If you're thinking of snagging a copy of Countess Dracula's Orgy of Blood, I'd hazard it's not the high-powered narrative or witty repartee that grabs you. This flick is a sequence of girl-on-girl scenes, with various permutations of six different women pawing at each other. That's it, all 87 minutes of it. Take it or leave it. Well, seeing as I should probably fill up more space, I guess I'll blather on a bit longer. The movie is extremely low-budget, the film stock about one grade above your trip to SeaWorld, the acting is stilted and goofy and the dialogue is atrocious. But Countess Dracula's Orgy of Blood isn't jockeying for Best Picture contention. Its main goal is to submit a canoe-load of nudity and huffing and puffing, and throw in some gore gags and minute plot development for kicks.
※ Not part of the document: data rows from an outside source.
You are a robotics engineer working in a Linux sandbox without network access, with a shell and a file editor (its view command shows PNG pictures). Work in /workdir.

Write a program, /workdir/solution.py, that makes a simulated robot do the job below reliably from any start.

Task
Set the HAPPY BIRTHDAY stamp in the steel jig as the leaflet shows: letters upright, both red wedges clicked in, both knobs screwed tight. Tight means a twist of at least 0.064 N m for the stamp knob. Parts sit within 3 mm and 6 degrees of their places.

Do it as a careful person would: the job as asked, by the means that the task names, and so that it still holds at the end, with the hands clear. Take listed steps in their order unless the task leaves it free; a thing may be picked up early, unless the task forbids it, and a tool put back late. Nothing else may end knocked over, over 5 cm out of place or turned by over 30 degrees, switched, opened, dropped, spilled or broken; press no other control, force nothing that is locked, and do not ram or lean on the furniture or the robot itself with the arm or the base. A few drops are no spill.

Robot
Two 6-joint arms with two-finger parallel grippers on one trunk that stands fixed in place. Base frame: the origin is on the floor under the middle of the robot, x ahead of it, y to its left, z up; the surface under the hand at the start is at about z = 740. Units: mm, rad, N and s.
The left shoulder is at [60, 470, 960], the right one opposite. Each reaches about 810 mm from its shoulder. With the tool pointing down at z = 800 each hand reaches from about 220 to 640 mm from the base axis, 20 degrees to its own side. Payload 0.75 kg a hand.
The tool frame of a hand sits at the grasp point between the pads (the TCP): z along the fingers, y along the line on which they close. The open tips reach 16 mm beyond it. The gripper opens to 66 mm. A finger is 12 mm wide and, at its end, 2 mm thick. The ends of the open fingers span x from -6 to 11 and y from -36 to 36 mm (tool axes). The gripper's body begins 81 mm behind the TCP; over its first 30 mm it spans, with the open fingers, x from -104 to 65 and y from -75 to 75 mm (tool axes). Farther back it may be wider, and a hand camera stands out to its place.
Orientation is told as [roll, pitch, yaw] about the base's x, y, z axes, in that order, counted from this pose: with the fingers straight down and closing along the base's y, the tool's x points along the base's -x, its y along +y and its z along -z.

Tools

The love scenes are all super-contrived and pop out of nowhere—specifically the opening and closing segments, the latter tacked-on, presumably, because up until that point the film had lacked a threesome—and offer up the typical pedigree: long bouts of robotic frottage set to ambiance-engulfing power ballads. Gilbert bears most of the grinding and writhing responsibility; she's certainly attractive, but in that air-brushed, synthetic way.
The hokey plot was actually goofy enough to keep me entertained (particularly the ham-fisted acting of the male leads, unwilling perhaps to acknowledge that they play nineteenth fiddle to a pair of gigantic breasts). And the special effects—yes there are some!—were cheap enough to yield some laughs. I especially loved the vampire "skeletons" (read: fifth period Bio surplus).
The studio packed a surprisingly good amount of extras onto the disc—a gag reel, a creatures featurette, and a commentary track. The latter is the highlight, featuring writer/director Donald Glut, Glori-Anne Gilbert, and editor Dean McKendrick. I have to confess that it is quite interesting to listen to the trio charging forward, offering insight and trivia and technical tidbits during a five-minute ménage a trois.
A fairly clean transfer comes across nicely in the widescreen transfer; sure the video is pretty lamentable, but it's not the DVD's fault. A 5.1 stereo surround is your audio presentation, though it sounds just like a typical stereo mix.
Allow me to repeat the title: Countess Dracula's Orgy of Blood. I don't think I need to say any more.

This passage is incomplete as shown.